Iranian rial gains 10% against US dollar on talks with Trump envoy

Iranian rial gains 10% against US dollar on talks with Trump envoy
Iranian traders on Ferdowsi Street in Tehran were offloading dollars on April 13. / CC: Moj Agency
By bnm Tehran bureau April 13, 2025

Foreign exchange rates in Tehran's open market dropped sharply on April 13, with the Iranian rial strengthening more than 10% against the US dollar following what officials described as "constructive" indirect negotiations between Iran and the United States in Oman.

The US dollar was priced at IRR 850,000, down 10.6% compared with the previous day's close. The euro declined 10% to IRR 960,000, while the Emirati dirham registered an 11.3% fall to IRR 232,100. USDT cryptocurrency, however, bucked the trend on April 13, ending the day IRR 16,700 higher than hard currency. This marks a reversal from recent months when USDT typically traded below physical currency rates.

The dramatic April 13 response follows statements from both Iranian and American officials suggesting progress in the talks. The White House confirmed that negotiations would resume on April 19 in Europe. Meanwhile, Iranian Foreign Minister Abbas Araghchi described the first round as taking place in "a calm and respectful atmosphere."

"Some believe the selling pressure in the foreign exchange market stems from positive signals from the indirect Iran-US negotiations in Oman, as well as the overnight decline in Tether prices, which serves as a psychological barometer for the currency market," a market expert told Intellinews.

Tehran's stock market also responded positively to the diplomatic developments, with the main index gaining 62,000 points. Approximately 86% of traded symbols showed gains, with Bank Mellat, Bank Tejarat, and Mobarakeh Steel Company attracting the highest capital inflows.

Currency traders in Tehran have adopted a wait-and-see approach, with transaction volumes at their lowest levels in recent months. "Traders are withdrawing from buying positions, and the formation of selling queues in the Tehran market indicates that people prefer to sell their dollar assets while awaiting a clearer political outlook," a currency dealer said.

One forex expert cautioned that while the currency market has taken an optimistic view: "Although no formal agreement has been reached yet, the intensity of market reactions suggests that some people consider a deal to be virtually certain," an economic analyst in Tehran said.
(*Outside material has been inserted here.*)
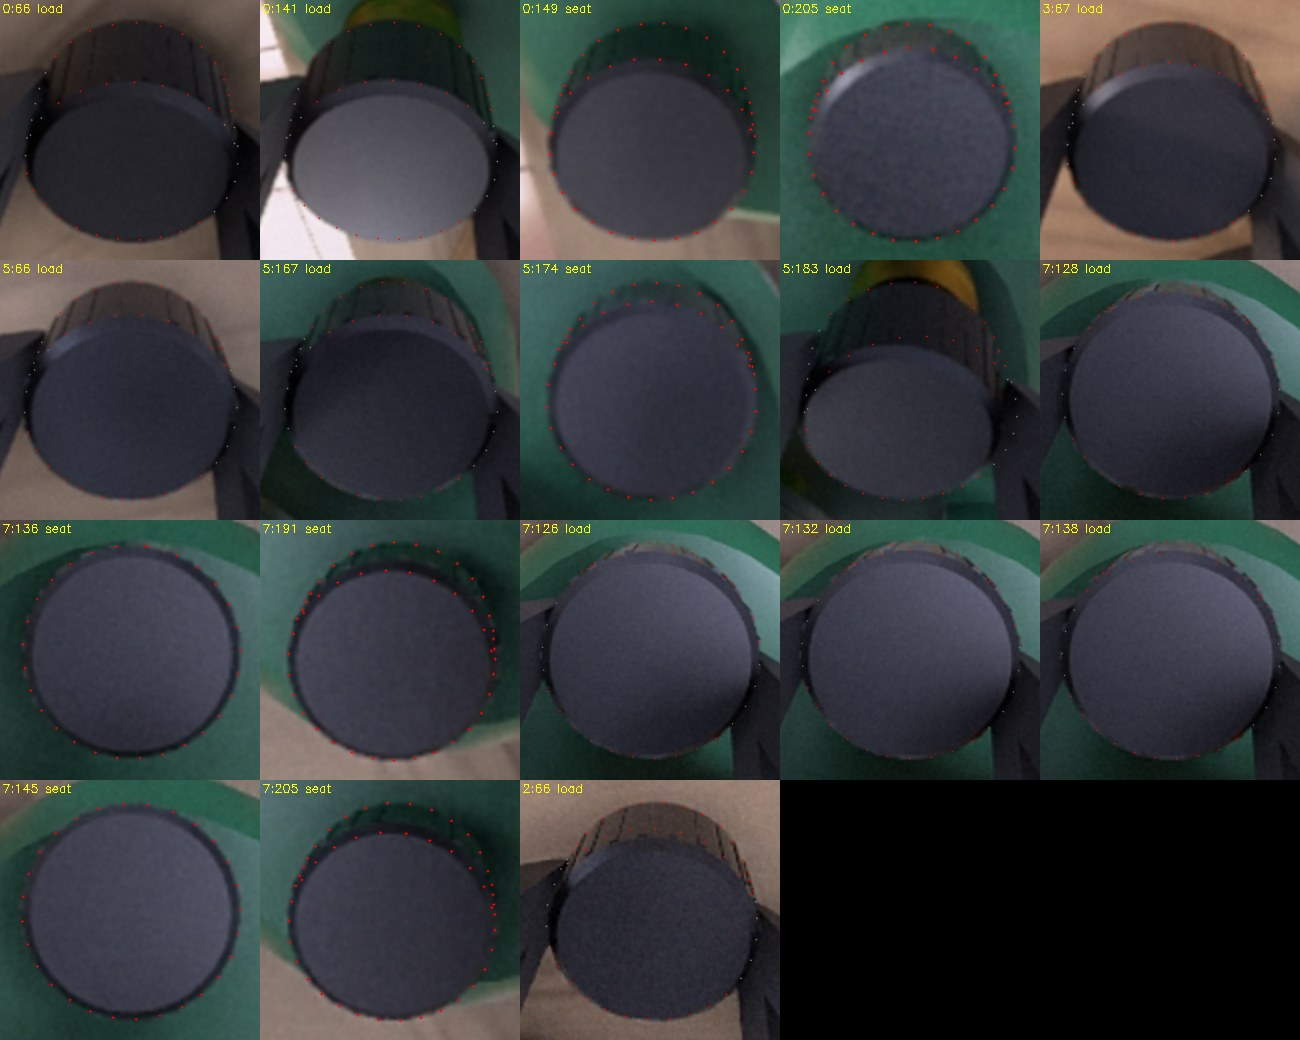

Currency experts warn that premature market optimism could lead to dangerous volatility if diplomatic progress fails to materialise.

"Markets are currently trading on speculation rather than concrete outcomes, creating a precarious situation where any disappointment in next Saturday's talks could trigger a violent reversal," said a Tehran-based economist. This pattern of sharp fluctuations threatens business planning, import-export operations, and economic stability at a time when Iran's economy remains fragile.

The psychological impact of potential sanctions relief has already led to decreased hedging activity and risky speculative behaviour, with many traders abandoning protective positions based solely on diplomatic signals. "We've seen this cycle repeatedly since 2015—initial euphoria followed by crushing disappointment," she added.

Another analyst said Iranian exchange rates could see a 25-35% decline if negotiations between Iran and the US yield positive results,

Economic analyst Behnam Maleki said: "We saw that the mere announcement of the timing for indirect talks between Iran and the US in Oman led to a 7% decrease in currency prices, and continued positive news from the Oman negotiations has brought the dollar down from a peak of IRR1.07mn to around IRR890,000," Maleki stated.

The economist stressed that those claiming negotiations have no effect should consider that "a single statement and a two-and-a-half-hour meeting, without any signatures or agreements, has had this level of impact."

Maleki described Iran's economic challenges and explained that problems facing production, the economy, and trade stem partly from external sanctions imposed in recent decades. However, he noted that "internal sanctions" such as corruption, lack of transparency, and management weaknesses have also contributed to economic crises.

"These two factors have prevented desirable economic growth in the country and fueled inflation rate increases and problems for the people," he said, adding that these issues have caused Iran's national currency to lose value until recent developments around the negotiations continuously, he said on April 13.

Maleki pointed out that Iran's currency value has become so volatile that "it changes significantly overnight based on a comment from the US president or a tweet from some individual."